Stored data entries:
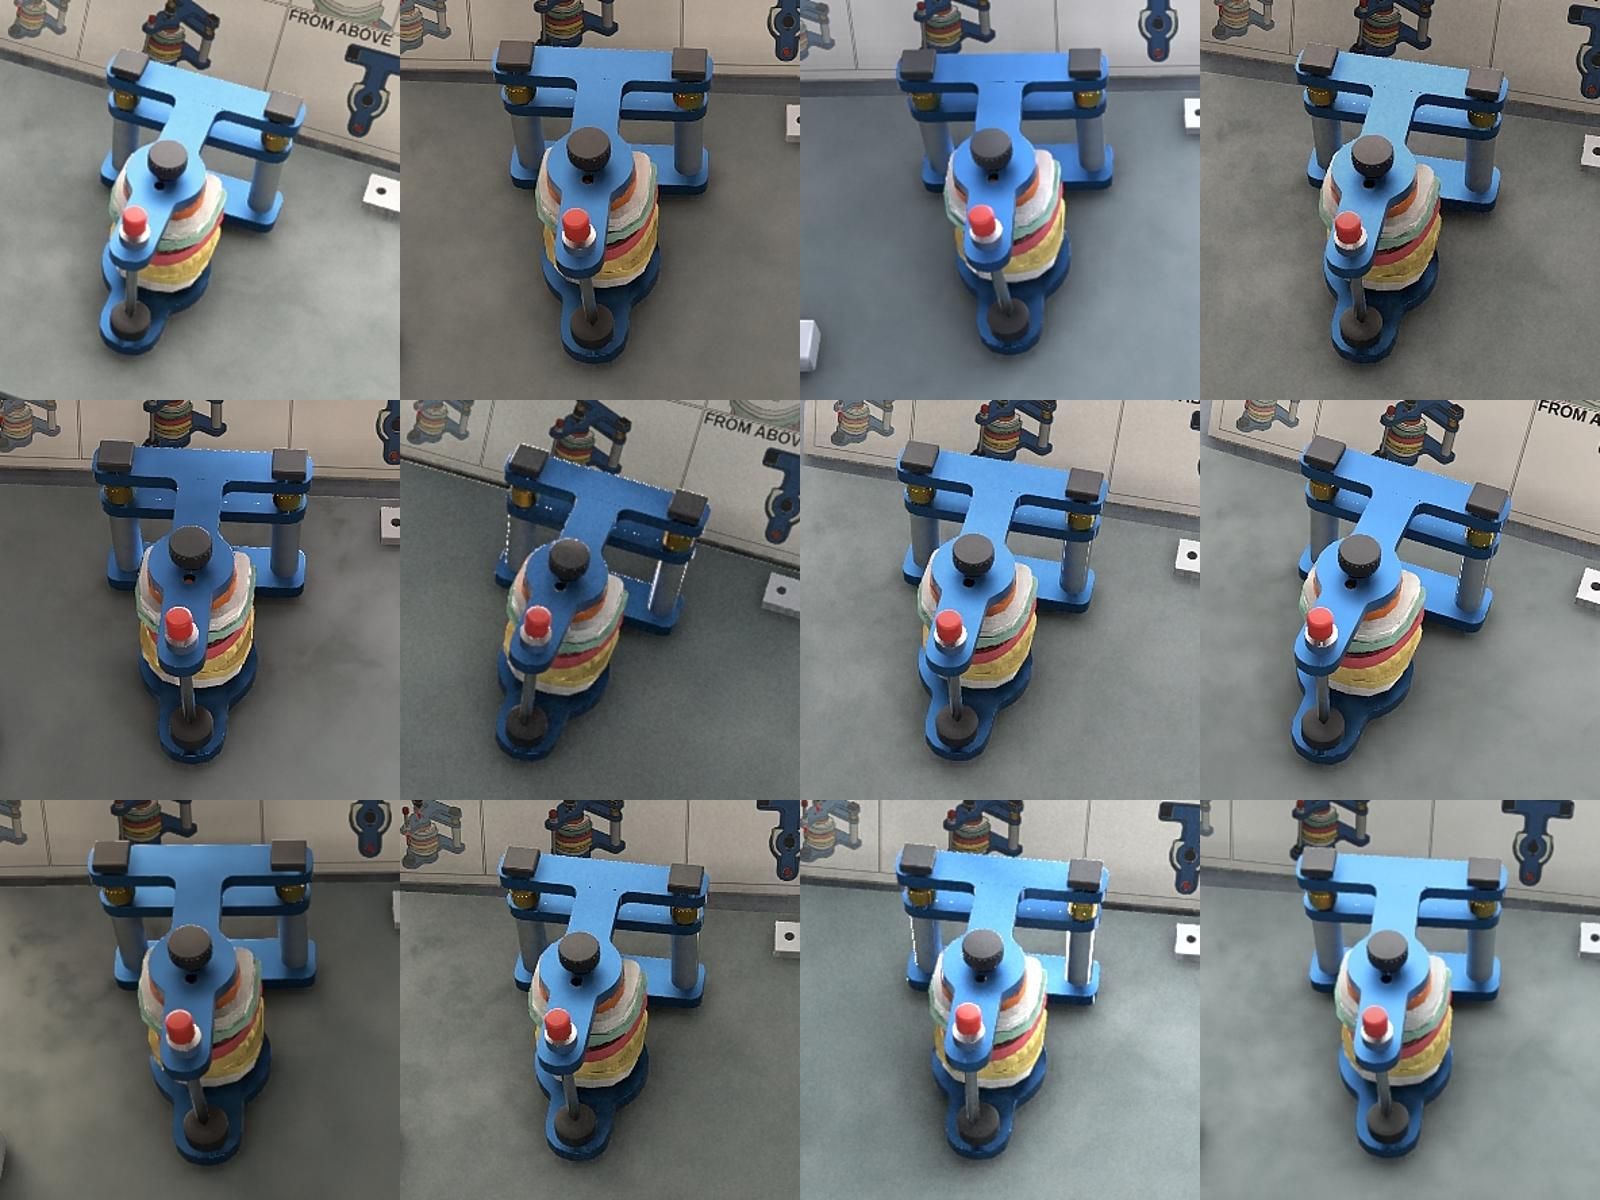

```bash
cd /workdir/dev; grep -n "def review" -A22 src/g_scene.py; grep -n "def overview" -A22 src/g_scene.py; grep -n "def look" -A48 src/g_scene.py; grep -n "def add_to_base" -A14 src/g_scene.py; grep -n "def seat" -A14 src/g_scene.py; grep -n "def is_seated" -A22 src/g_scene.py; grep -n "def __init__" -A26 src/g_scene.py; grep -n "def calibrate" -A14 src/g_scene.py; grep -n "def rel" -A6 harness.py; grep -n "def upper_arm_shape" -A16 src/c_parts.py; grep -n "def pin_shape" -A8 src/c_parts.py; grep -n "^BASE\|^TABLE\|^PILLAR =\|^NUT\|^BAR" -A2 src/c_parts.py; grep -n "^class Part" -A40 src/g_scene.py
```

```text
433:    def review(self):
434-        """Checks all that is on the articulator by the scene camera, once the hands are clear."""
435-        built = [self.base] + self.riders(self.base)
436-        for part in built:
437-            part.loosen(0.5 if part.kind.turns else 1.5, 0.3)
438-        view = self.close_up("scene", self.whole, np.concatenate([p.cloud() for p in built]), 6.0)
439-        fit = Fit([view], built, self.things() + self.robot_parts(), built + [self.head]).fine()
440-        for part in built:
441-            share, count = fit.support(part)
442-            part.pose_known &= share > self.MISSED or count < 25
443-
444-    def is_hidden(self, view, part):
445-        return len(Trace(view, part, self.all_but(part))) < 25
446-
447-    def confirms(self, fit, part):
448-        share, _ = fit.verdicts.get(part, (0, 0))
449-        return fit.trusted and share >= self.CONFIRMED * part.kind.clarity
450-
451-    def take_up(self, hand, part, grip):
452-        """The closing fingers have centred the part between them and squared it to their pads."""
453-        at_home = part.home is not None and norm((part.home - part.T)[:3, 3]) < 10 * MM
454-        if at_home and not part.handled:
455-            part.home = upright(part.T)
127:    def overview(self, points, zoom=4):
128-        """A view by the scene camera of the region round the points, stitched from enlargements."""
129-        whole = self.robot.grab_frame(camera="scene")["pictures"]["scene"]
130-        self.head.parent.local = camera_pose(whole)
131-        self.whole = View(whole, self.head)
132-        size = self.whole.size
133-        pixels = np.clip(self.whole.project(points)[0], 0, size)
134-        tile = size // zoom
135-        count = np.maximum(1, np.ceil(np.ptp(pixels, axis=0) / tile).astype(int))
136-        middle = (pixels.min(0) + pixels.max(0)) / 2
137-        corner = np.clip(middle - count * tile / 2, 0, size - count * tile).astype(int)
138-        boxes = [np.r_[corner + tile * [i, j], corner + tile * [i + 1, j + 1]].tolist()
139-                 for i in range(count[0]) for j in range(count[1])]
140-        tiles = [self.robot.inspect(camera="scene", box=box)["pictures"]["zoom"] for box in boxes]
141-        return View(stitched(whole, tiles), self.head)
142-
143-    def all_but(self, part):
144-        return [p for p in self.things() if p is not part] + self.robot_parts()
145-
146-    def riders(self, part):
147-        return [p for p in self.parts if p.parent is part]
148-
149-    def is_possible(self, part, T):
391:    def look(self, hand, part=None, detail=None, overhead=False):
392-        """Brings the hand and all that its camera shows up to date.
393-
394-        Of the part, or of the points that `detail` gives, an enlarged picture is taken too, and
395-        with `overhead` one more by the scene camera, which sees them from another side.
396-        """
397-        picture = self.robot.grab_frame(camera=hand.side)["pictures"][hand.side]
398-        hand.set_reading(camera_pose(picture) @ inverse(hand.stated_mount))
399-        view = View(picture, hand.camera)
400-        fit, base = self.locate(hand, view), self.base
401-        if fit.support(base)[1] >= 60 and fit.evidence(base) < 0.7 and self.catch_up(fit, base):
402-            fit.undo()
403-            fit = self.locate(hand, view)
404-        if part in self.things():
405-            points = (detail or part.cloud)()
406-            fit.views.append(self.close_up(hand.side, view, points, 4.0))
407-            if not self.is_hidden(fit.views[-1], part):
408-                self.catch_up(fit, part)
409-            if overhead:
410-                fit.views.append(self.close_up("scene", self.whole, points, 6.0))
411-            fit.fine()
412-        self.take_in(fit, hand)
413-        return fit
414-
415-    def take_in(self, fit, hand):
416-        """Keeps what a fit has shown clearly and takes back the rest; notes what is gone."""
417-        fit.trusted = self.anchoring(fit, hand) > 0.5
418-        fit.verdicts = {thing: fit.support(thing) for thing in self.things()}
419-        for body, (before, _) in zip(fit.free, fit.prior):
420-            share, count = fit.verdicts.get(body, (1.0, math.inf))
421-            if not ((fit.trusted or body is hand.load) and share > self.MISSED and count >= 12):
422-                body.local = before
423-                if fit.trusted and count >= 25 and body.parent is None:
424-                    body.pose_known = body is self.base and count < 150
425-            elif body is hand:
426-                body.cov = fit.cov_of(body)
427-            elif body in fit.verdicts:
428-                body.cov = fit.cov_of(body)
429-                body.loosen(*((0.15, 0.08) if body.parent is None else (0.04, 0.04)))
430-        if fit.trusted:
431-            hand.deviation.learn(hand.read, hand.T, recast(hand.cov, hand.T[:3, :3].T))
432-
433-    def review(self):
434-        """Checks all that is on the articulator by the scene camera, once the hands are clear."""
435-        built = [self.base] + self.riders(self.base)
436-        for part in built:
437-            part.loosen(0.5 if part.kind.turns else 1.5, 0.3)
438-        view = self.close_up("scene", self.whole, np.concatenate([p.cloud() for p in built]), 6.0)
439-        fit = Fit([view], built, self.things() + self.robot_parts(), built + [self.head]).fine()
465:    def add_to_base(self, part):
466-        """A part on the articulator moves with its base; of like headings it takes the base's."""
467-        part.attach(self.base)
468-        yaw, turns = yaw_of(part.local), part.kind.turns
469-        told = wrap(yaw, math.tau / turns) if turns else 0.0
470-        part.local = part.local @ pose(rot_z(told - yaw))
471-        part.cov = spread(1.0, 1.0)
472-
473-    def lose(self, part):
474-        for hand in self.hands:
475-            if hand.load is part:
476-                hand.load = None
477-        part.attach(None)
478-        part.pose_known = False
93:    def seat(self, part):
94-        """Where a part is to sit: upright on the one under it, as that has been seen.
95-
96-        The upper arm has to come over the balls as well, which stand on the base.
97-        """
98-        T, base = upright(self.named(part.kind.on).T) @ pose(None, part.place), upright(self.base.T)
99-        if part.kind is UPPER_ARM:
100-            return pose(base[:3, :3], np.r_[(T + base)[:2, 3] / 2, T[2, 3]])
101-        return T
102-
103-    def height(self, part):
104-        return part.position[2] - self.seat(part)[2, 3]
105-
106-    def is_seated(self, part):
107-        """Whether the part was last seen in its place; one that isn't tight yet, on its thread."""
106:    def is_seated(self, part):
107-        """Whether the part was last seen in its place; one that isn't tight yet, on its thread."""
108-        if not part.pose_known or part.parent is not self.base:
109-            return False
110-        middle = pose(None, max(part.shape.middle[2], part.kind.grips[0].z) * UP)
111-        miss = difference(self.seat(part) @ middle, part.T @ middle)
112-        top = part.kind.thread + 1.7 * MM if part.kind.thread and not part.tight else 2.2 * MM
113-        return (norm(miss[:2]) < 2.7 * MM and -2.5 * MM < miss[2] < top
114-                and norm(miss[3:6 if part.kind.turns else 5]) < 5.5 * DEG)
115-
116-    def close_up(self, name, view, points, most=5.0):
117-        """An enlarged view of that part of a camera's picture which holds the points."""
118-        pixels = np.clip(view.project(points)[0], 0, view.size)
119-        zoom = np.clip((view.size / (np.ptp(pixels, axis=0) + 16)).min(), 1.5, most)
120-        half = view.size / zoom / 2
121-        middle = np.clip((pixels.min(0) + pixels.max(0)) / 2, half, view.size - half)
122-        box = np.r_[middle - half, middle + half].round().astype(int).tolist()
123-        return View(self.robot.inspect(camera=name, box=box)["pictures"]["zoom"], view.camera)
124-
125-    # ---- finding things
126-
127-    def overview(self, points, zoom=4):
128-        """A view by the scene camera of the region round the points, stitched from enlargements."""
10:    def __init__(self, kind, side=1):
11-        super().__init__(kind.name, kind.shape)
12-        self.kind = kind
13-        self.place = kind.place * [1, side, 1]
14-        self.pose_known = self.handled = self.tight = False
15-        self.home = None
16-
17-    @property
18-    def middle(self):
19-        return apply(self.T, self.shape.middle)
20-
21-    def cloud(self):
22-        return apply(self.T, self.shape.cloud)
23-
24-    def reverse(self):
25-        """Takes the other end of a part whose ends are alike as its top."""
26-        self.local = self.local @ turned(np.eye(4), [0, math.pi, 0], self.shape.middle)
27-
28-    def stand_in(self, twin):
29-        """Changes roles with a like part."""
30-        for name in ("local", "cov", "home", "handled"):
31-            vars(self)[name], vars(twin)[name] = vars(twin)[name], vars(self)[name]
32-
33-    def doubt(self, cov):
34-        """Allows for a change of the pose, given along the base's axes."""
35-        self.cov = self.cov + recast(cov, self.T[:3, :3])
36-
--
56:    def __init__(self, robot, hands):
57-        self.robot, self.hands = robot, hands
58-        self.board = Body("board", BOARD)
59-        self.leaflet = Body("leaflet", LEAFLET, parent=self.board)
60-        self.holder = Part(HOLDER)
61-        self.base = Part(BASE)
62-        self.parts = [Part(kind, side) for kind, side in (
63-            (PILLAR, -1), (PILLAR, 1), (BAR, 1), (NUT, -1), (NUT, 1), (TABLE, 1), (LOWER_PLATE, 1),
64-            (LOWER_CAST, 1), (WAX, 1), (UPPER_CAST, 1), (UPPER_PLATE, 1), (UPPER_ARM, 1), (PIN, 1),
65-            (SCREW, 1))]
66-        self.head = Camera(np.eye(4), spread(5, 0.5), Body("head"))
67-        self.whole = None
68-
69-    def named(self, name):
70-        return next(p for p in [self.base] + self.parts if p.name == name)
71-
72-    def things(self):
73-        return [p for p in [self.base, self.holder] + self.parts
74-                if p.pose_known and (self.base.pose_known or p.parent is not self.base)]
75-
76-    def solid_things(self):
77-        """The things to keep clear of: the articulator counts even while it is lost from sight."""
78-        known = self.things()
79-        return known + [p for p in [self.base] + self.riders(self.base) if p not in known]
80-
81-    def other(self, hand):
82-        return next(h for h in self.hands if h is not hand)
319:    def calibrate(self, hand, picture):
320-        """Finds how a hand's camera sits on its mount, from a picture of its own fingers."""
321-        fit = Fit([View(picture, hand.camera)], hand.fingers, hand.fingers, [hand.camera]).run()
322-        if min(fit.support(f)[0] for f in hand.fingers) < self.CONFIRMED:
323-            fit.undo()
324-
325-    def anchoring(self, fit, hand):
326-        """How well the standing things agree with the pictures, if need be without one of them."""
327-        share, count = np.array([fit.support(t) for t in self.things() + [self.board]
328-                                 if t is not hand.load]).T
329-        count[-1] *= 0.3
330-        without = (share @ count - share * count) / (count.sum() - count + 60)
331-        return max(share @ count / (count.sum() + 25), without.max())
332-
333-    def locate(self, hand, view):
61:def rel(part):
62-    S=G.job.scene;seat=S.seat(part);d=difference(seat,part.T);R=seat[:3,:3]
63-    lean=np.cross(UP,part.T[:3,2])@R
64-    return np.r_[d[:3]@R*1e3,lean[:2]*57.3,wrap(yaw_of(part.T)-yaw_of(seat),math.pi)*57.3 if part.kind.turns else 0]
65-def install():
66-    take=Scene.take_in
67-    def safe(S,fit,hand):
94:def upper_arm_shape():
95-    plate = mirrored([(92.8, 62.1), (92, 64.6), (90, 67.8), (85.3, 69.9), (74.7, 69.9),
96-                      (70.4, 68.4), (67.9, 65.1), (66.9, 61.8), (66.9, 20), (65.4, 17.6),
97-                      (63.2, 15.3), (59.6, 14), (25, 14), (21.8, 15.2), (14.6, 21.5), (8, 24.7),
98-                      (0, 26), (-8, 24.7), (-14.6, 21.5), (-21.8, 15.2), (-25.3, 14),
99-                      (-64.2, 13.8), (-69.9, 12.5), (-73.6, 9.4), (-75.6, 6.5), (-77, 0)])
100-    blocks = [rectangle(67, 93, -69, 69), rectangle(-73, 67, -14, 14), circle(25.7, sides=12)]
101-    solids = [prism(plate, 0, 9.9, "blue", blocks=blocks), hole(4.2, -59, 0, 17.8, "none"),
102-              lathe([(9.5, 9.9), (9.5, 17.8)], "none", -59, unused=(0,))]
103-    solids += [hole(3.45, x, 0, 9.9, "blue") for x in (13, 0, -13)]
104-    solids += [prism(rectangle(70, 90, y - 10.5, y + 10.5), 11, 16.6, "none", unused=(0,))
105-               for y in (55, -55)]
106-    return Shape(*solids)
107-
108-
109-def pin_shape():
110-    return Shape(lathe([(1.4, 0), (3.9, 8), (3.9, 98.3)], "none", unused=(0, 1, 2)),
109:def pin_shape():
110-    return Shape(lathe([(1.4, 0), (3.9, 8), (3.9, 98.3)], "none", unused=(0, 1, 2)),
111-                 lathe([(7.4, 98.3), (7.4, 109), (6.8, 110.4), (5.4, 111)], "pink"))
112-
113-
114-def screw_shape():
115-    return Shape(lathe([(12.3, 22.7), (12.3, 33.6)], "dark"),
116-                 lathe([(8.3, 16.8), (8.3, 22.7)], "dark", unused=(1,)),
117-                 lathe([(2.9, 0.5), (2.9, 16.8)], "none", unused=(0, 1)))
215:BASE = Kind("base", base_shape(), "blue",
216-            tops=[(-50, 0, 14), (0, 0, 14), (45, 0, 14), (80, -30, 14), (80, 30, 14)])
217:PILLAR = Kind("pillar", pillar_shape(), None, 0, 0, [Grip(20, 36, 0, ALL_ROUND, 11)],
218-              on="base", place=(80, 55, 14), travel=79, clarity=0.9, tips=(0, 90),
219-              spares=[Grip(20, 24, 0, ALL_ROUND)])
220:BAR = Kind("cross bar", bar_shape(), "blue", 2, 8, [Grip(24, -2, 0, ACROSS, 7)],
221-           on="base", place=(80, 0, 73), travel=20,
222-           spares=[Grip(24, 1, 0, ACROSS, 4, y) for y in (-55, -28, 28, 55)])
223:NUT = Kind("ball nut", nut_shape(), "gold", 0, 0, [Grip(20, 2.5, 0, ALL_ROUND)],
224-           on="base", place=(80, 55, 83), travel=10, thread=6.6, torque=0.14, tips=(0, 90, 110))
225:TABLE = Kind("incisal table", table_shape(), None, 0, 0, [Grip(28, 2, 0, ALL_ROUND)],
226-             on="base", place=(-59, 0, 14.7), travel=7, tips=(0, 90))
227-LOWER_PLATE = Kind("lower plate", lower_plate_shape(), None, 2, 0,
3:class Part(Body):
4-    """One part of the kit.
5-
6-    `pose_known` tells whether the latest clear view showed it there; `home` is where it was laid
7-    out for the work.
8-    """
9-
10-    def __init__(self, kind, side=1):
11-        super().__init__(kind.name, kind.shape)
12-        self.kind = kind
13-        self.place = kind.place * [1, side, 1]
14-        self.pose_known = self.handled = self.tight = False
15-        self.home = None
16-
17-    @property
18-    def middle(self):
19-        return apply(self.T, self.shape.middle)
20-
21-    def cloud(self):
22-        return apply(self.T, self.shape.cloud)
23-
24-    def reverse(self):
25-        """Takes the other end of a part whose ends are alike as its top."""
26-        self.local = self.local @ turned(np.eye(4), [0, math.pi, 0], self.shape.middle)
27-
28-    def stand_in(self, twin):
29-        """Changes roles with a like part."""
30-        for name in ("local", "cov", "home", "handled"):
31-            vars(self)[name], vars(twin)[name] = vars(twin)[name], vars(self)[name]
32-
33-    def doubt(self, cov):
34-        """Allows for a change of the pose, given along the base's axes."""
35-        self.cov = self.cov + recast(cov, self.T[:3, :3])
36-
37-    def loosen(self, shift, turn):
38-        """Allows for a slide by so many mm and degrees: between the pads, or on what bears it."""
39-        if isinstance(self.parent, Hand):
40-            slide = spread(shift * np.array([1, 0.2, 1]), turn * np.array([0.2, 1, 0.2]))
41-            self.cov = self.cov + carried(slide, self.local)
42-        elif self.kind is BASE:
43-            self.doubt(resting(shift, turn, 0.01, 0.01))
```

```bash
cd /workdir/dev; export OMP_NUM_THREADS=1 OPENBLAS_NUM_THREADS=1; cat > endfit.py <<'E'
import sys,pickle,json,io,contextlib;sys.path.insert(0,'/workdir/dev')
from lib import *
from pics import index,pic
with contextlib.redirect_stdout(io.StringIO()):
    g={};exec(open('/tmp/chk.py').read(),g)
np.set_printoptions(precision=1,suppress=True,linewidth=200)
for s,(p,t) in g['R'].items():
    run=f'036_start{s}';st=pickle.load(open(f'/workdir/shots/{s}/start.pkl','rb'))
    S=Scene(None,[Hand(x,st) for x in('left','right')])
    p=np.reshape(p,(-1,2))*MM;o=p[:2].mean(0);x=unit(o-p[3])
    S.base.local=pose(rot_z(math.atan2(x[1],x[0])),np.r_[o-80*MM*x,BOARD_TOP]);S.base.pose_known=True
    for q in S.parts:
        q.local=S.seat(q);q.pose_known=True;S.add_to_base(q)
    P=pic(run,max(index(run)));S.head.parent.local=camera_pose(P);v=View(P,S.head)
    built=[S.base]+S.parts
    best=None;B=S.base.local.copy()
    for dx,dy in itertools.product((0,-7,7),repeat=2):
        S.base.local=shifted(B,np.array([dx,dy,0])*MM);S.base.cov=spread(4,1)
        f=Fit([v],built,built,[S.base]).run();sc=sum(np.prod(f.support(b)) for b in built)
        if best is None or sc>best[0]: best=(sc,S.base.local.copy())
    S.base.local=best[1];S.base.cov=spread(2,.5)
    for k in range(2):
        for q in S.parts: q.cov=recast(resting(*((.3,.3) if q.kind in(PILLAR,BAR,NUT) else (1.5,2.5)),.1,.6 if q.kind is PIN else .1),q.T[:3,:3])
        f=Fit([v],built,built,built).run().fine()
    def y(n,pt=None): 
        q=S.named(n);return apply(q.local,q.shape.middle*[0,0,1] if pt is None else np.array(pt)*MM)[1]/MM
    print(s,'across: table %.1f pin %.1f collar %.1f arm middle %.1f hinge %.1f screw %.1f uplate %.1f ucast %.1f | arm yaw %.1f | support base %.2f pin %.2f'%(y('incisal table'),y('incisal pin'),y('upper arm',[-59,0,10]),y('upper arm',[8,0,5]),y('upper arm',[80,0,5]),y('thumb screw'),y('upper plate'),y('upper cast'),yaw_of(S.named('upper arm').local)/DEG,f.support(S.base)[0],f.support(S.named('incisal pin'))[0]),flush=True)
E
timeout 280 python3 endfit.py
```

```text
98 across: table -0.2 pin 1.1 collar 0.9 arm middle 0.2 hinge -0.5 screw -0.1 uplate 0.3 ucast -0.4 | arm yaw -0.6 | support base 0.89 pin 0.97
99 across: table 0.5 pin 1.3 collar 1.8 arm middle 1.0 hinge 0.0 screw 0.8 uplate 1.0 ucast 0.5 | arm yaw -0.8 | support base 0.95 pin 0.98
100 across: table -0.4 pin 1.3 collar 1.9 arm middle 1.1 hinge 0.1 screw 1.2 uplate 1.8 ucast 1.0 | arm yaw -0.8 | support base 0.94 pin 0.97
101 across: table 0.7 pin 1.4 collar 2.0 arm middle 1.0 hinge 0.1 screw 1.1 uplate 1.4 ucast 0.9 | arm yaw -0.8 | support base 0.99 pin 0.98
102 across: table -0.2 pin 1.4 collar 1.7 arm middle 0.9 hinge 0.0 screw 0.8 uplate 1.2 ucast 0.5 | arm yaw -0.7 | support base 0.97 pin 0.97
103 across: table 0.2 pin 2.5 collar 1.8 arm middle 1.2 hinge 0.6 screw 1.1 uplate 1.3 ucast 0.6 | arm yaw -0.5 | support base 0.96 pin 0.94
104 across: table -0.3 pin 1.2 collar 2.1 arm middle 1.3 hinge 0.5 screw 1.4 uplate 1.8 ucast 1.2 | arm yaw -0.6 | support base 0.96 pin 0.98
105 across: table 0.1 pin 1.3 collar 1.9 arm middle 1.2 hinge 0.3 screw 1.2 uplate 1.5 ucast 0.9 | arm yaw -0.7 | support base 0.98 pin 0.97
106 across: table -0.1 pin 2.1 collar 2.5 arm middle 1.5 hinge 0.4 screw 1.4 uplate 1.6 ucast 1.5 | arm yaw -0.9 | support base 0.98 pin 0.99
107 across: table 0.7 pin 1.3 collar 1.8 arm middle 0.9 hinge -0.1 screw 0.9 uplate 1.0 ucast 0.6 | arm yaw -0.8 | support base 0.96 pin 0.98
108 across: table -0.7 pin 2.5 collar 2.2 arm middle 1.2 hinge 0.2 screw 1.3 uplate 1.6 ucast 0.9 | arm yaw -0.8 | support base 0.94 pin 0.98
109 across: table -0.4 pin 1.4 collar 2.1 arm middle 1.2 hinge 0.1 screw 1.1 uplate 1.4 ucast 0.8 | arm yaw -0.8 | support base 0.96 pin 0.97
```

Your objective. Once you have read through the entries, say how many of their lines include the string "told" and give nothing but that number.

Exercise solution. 2